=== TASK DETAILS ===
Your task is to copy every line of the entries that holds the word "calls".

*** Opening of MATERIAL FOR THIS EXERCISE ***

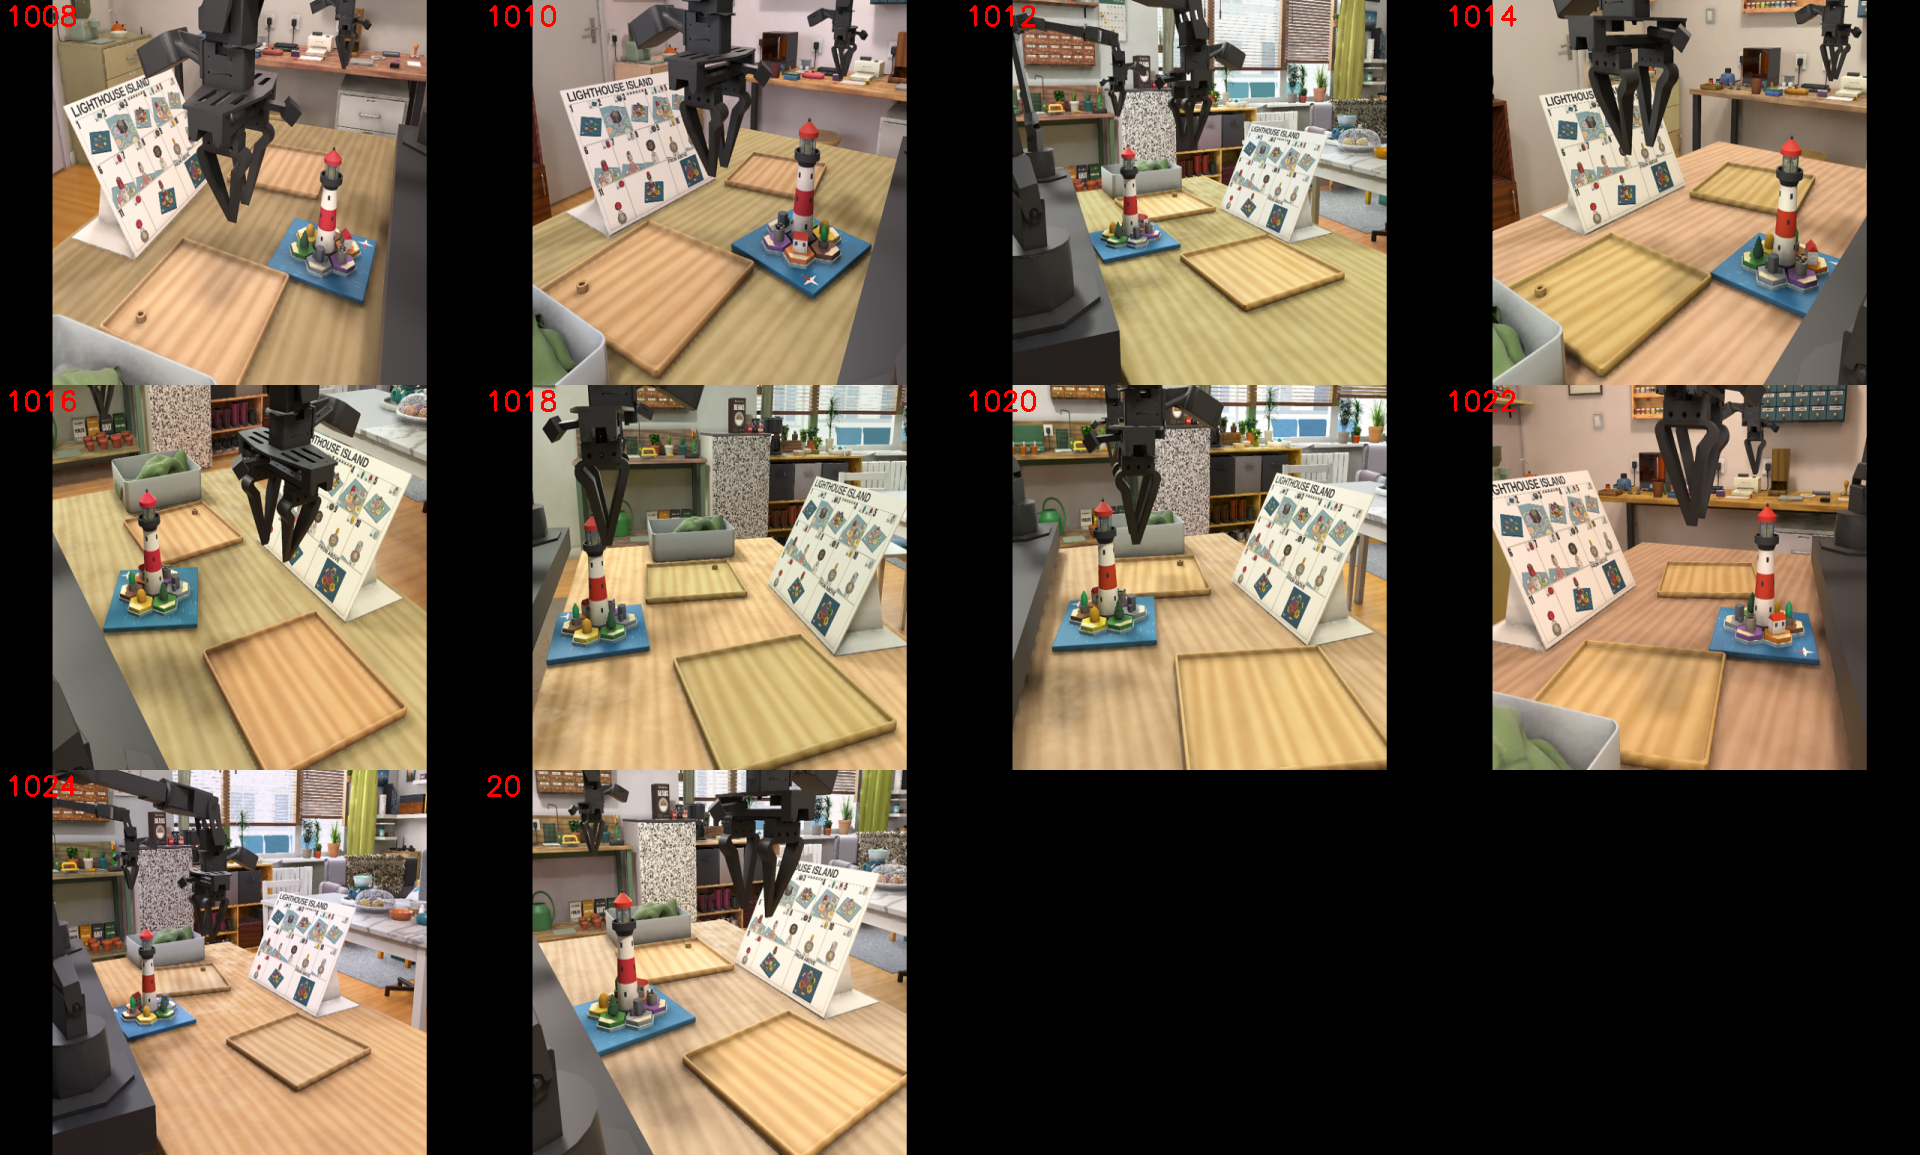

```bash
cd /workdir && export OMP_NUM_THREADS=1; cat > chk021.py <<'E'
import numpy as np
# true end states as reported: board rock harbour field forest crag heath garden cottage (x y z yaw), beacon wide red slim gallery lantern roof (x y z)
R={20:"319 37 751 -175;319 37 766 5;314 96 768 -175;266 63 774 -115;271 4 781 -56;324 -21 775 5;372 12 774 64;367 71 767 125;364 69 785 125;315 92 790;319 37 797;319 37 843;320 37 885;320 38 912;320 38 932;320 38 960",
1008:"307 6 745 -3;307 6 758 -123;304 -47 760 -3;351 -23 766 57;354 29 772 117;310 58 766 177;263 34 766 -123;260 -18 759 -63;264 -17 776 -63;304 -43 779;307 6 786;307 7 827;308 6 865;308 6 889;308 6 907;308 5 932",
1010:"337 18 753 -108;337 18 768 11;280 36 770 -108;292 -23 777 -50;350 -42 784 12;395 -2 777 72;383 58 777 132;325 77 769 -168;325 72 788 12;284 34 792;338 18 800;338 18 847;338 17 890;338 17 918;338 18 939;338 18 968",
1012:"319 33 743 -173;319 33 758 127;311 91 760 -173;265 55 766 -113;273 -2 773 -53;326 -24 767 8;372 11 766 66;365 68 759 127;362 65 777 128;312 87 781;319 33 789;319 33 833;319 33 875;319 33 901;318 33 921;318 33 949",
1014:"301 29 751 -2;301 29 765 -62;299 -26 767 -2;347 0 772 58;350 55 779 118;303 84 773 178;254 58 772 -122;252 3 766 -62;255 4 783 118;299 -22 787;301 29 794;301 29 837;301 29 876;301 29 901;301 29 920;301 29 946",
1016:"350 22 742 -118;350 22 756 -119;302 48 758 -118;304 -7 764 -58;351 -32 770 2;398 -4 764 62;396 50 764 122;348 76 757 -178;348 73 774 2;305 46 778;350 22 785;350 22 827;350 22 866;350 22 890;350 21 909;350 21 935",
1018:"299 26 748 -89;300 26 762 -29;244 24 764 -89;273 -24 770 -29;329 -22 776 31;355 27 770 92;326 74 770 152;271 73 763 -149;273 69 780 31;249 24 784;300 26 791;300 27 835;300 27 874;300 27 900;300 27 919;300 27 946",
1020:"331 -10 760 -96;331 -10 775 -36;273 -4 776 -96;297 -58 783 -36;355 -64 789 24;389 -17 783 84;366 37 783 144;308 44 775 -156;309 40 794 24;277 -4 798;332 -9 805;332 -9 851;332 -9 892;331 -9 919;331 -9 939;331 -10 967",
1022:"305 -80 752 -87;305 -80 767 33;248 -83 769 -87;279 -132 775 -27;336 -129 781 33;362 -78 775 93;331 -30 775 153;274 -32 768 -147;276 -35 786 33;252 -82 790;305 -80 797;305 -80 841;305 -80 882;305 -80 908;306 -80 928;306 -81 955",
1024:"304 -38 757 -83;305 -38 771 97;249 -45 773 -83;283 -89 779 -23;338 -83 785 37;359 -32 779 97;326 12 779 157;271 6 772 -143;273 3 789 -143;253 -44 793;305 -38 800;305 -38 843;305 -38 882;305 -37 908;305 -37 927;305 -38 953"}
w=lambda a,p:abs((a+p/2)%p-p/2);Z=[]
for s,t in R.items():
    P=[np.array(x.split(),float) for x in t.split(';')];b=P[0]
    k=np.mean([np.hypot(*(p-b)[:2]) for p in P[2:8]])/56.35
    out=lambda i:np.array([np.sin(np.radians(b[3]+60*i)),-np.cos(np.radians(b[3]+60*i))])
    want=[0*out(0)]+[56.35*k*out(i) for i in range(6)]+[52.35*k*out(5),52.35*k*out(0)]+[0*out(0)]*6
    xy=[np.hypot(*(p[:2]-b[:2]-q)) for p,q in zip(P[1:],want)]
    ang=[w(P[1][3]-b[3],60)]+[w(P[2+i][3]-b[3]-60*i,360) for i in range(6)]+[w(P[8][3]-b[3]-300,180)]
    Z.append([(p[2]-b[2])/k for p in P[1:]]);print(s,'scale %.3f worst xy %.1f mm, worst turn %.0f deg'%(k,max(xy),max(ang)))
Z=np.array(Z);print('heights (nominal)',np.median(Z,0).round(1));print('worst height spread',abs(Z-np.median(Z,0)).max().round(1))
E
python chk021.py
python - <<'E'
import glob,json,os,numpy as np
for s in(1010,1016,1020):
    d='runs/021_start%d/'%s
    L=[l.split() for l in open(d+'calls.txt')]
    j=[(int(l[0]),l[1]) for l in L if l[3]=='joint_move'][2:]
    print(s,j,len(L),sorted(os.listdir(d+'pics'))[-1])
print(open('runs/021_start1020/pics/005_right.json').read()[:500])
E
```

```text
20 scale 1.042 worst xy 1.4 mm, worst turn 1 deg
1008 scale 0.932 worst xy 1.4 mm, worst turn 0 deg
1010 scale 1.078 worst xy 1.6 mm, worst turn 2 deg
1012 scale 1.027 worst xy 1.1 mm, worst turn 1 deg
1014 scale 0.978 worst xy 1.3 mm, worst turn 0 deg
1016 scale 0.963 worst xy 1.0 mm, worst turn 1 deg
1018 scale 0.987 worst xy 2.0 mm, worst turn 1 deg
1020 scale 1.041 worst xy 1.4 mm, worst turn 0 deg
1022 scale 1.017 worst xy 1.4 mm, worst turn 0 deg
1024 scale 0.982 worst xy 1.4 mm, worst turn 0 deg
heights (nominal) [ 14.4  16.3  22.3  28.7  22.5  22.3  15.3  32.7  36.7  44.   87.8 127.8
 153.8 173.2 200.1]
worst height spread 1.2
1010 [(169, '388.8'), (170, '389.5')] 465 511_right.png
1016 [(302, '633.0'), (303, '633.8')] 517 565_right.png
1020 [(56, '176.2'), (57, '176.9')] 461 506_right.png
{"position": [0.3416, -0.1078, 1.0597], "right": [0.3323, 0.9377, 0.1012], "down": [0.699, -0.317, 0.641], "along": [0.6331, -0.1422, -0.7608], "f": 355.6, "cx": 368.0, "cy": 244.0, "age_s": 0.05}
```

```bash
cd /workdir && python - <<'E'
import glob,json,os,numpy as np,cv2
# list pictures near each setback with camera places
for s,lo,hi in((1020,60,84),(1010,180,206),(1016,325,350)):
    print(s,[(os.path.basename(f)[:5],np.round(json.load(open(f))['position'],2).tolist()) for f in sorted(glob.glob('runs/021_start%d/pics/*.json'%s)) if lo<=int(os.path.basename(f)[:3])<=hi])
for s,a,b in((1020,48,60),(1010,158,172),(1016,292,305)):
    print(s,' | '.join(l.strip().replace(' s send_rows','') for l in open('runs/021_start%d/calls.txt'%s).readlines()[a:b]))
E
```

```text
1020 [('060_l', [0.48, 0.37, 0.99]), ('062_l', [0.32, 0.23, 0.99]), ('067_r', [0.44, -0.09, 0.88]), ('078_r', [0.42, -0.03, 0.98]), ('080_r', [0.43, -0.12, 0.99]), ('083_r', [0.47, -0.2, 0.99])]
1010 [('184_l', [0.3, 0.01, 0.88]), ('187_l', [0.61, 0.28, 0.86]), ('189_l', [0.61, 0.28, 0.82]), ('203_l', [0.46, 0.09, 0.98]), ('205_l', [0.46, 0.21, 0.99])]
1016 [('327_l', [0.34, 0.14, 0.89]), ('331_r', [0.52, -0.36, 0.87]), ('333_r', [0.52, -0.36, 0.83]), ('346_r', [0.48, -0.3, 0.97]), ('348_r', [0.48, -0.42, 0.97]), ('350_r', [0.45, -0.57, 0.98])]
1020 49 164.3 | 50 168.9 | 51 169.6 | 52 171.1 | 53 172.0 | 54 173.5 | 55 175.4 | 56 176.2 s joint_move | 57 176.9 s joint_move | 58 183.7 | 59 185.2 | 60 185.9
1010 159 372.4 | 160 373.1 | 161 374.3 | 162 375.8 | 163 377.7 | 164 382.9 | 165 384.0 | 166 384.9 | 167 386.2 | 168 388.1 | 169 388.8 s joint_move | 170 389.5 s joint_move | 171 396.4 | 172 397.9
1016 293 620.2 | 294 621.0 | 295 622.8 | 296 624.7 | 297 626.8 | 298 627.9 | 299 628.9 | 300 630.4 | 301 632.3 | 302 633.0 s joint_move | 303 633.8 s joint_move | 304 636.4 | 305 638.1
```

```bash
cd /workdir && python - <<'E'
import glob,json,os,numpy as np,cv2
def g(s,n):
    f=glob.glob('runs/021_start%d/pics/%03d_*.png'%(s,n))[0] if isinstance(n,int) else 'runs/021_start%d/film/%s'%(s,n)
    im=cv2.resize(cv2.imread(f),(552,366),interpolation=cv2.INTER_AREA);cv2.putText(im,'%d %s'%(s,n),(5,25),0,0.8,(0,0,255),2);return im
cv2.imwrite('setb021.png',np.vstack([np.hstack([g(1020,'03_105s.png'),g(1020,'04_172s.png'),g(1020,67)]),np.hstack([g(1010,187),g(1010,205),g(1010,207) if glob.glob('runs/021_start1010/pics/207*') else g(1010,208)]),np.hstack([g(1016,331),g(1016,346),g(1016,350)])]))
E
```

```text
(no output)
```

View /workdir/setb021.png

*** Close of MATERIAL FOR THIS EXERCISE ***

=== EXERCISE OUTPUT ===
    L=[l.split() for l in open(d+'calls.txt')]
    print(s,' | '.join(l.strip().replace(' s send_rows','') for l in open('runs/021_start%d/calls.txt'%s).readlines()[a:b]))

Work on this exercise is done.